Chemie Technik May 2006

The 2nd generation of homogenous PTFE diaphragms enables new designs and has a high level of reverse bending strength

For operators and design engineers Laminated rubber-PTFE diaphrams harbor the risk of failure on account of diffusion processes, inhomogenous stress distribution and batch variances. Due to the use of cutting technology in manufacturing, the 2nd generation of homogenous PTFE diaphragms enables new designs. The new material has enormous permanent and reverse bending strength.

Figure 2: Cold flow under pressure load

The market for diaphragms such as those used in pumps, valves, etc. is dominated by rubber-PTFE composites. Yet today nearly all composite parts can be replaced by homogenous PTFE diaphragms. This avoids previous disadvantages like separation, fiber cracks or crazing (frost-like internal cracks). Development costs are reduced significantly. Particularly in terms of reverse bending strength these diaphragms benefit from the new materials.

Stefan Bock, external sales, ElringKlinger Kunststofftechnik GmbH

Diaphragms are primarily used as hermetic seals for separation of media [fluids] in moving systems. The fields of application are varied: pumps, compensators, valves, pressure transmitters, accumulators, drives, etc. Almost all the materials used for such applications are members of the elastomer family. To enable the absorption of higher media [fluid] pressures these materials are usually reinforced by fabric inserts. For use in the chemical, pharmaceutical and food industries, PTFE-laminated rubber diaphragms have been the standard material. Usually the sheet laminate is intended to provide protection from chemical influences, and often the fact that the fluoroplastic material is physiologically harmless is desirable as well . Yet the development of multi-layered diaphragms is costly and time-consuming since it requires special tools. In addition, the complexity of the manufacturing process may result in variances harboring the risk of premature component failure.
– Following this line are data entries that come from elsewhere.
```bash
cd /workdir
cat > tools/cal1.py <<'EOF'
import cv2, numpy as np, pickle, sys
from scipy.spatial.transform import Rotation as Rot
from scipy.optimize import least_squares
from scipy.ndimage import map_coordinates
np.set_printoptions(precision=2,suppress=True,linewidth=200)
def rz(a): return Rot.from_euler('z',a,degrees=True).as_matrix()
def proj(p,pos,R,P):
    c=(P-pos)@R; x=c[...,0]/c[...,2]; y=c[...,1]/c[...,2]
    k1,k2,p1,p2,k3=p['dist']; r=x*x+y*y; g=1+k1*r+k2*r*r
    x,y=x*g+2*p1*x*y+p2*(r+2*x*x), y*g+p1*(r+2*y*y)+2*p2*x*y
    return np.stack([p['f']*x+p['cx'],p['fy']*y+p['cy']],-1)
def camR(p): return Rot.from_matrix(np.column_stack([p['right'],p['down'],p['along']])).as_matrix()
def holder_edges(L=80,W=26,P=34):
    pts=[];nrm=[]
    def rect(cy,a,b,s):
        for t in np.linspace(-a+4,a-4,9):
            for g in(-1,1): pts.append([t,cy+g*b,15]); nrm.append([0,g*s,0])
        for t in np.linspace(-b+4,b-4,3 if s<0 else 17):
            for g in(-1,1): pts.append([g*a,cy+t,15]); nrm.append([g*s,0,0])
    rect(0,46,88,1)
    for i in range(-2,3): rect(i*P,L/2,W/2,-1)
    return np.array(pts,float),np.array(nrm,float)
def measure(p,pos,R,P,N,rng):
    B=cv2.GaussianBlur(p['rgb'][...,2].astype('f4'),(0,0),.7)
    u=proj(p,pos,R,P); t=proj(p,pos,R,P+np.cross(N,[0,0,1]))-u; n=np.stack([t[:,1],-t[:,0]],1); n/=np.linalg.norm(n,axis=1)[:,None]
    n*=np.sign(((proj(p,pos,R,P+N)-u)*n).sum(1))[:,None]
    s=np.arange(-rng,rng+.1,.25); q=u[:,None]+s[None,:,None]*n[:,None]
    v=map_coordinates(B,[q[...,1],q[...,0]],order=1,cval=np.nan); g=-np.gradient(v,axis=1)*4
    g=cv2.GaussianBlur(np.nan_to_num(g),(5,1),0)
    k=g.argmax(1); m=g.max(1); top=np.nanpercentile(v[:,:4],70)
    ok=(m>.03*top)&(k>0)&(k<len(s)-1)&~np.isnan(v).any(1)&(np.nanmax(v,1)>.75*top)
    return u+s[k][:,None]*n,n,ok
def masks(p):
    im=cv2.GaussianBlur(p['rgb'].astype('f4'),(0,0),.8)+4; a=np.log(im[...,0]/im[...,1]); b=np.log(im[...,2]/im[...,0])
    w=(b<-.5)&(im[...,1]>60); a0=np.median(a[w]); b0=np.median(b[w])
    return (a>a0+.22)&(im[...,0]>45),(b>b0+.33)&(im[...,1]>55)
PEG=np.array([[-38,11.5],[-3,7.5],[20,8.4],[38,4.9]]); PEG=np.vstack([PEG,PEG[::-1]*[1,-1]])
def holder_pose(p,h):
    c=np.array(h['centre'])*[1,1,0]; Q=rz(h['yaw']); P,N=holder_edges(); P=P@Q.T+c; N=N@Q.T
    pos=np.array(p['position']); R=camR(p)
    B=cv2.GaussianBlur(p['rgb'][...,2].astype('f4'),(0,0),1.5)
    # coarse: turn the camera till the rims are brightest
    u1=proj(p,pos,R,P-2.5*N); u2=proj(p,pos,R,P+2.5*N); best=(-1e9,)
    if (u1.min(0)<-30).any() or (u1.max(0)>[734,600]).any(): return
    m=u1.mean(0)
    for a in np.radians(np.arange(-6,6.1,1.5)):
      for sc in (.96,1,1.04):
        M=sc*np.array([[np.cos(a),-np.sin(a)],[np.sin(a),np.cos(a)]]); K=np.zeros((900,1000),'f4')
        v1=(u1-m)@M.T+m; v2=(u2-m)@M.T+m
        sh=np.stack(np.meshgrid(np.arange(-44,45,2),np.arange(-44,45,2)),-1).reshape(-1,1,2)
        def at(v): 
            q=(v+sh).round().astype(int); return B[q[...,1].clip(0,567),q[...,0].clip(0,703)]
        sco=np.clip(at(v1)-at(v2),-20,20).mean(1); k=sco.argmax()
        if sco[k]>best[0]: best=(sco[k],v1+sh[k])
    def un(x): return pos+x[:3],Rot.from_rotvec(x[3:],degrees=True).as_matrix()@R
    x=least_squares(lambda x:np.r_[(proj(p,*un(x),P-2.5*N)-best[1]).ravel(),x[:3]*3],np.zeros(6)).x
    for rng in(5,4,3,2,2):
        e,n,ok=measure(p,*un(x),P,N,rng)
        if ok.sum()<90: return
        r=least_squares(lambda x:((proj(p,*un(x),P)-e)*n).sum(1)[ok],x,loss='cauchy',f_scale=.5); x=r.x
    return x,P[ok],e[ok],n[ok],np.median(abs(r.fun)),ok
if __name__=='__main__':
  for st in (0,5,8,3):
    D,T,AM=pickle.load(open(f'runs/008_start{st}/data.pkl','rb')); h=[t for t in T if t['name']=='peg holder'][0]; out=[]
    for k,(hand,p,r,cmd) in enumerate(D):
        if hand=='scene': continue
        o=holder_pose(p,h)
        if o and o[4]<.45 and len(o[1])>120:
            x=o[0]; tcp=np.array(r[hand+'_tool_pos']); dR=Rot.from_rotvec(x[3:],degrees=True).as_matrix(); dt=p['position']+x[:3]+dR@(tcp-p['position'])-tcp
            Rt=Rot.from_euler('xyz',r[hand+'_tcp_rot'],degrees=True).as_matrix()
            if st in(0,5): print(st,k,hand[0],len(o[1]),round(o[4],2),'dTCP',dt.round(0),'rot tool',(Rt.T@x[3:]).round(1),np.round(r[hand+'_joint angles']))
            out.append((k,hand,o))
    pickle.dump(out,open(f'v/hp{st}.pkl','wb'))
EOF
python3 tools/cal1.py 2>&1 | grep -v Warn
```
Conventional Design Is Problematic

The user is confronted with further weaknesses: when aggressive media [fluids] come into play the elastomer back may be attacked despite the PTFE laminate. This is due to the diffusion of substances through the usually thin sheet. Often the layers separate from each other as early as in normal operating conditions. The differences in the E- and G-modulus of the materials used leads to in-homogenous distributions of stress impacting adversely on the boundary layers. This peculiarity often reduces the service life of a composite diaphragm.
With laminated rubber diaphragms, PTFE is only used as a surface material. However, design engineers increasingly opt for the use of PTFE without rubber. Meanwhile this material supports the design of assembly components which are at least equal to the mechanical properties of elastomer composites. Due to the use of cutting technology in the manufacturing process the designer has virtually unlimited options. In practically all cases extremely accurate customization to the existing assembly space – to replace a problematic composite diaphragm, for example – can be achieved. Medium-sized manufacturing volumes provided, even spare parts can be substituted in a cost-effective manner.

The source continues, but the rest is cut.